Submitted by MedHeadlines on November 23, 2008 – 11:55 pm7 Comments
 

Using current medical technologies, doctors must rely on biopsies or visual image scanning, such as x-ray, MRI, and PET, to diagnose glioblastoma, the form of brain tumor for which US Senator Ted Kennedy (D-Mass) has been treated recently.  Biopsies, which reveal genetic data, require brain surgery and scanning procedures usually can’t detect these brain tumors until they are too advanced for treatment.  Now, however, researchers at Massachusetts General Hospital say they’ve discovered a way to use blood samples for brain tumor detection and they’ve been able to do so even when biopsies revealed no tumors.  And they describe this discovery as a positively “Wow” moment.

Another exciting finding associated with the study is the previously unknown way these particular brain tumor cells seem to cozy up into their environment, nesting, if you will, with neighboring cells.  By giving off tiny microvesicles, sacs enclosed in membrane, glioblastoma cells bond with healthy brain cells nearby and somehow alter them at the genetic level.  Once united, the microvesicles entice healthy brain cells to grow new blood vessels to feed the tumor.
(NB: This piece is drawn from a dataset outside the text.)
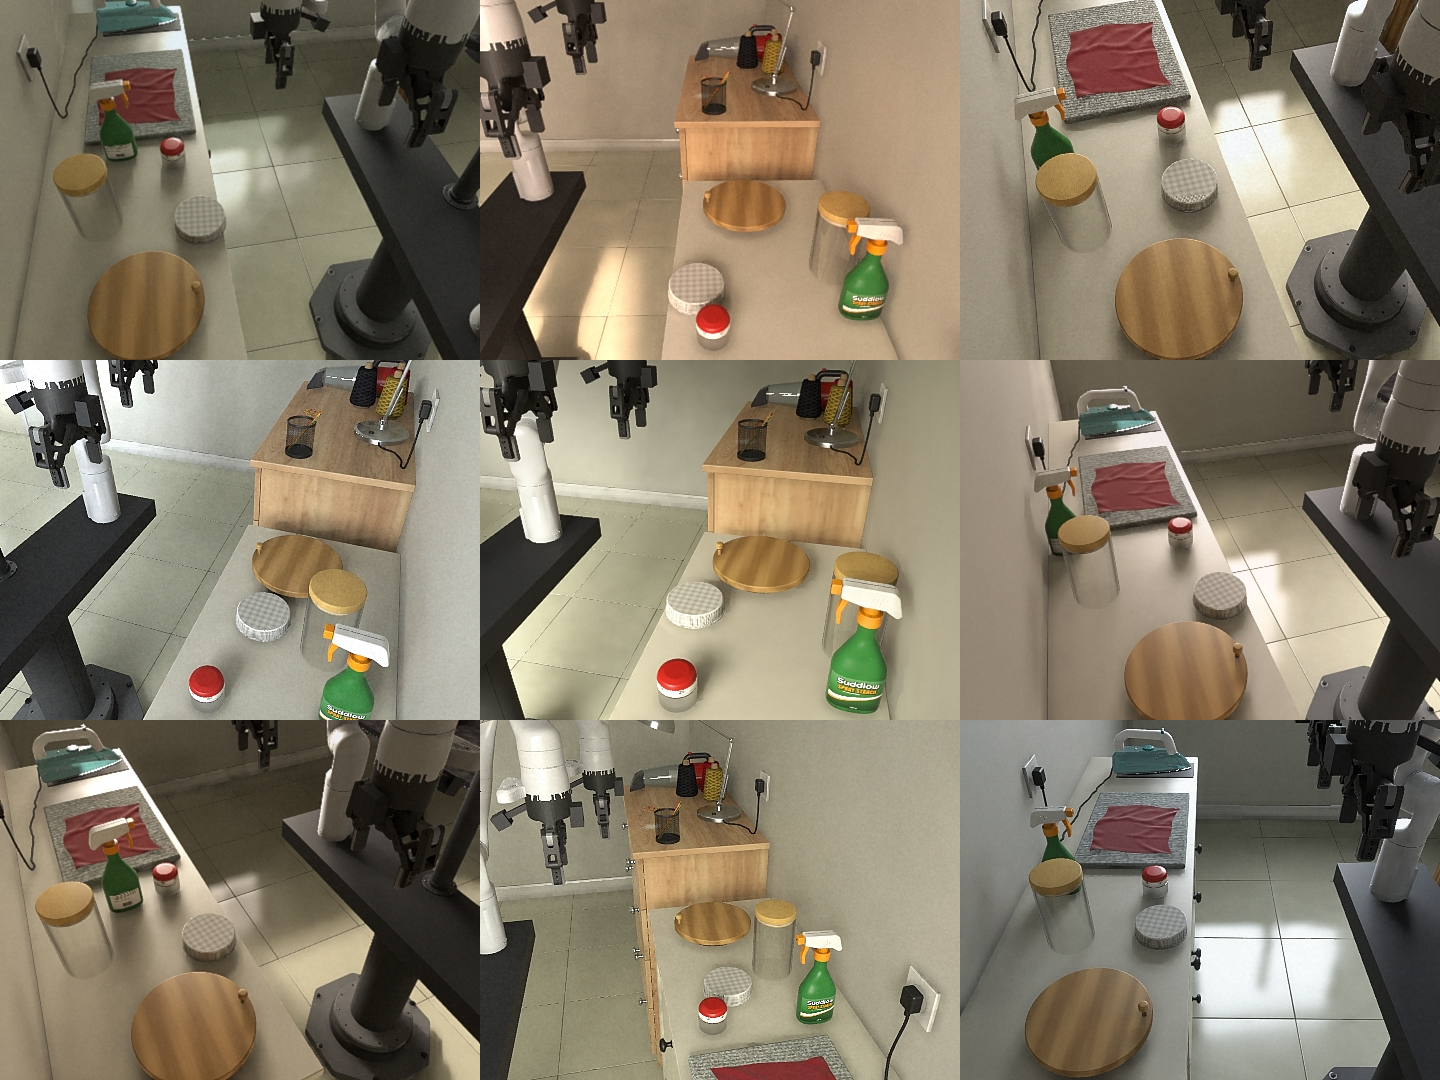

In a ground-breaking discovery, the research team, led by Xandra Breakefield and John Skog, was able to detect these microvesicles, positive evidence of malignant brain tumor, in the blood samples from the biopsies.  In some cases, blood tests revealed glioma when biopsies were negative.

Breakefield describes the spread of microvesicles as a budding process, during which a microvesicle attaches itself to a healthy (host) cell and relays genetic information that alters the host’s protein production so that it grows a shared blood supply with the cancerous cells.  She also suggests they do so with a vengeance, secreting such an abundant supply of microvesicles that the excess spills over into the blood supply.

Upon examination of the vesicles’ RNA and protein content, Breakefield and colleagues discovered a glimpse of genetic activity within the tumor itself, somewhat like a snapshot into the center of the cancer at that particular moment in time.  One particular mutation, EGFRvIII, affects a growth factor receptor.  It is this biomarker that signals the presence of glioblastoma.

Skog studied biopsies from 30 suspected glioblastoma cases, of which he diagnosed 14 as positive for EGFRvIII, signaling brain cancer.  Blood analysis formed the second round of tests for the 30 biopsies and it came with shocking results.  Blood analysis of two biopsies said to be free of all signs of glioma actually  tested positive, instead, for presence of the EGFRvIII mutation, thereby identifying the presence of brain cancer before any other symptoms were apparent to patient or physician, a finding described by Dr. Paul Graham Fisher, a Stanford University neuro-oncologist, as “Hot darn, that’s just incredible.”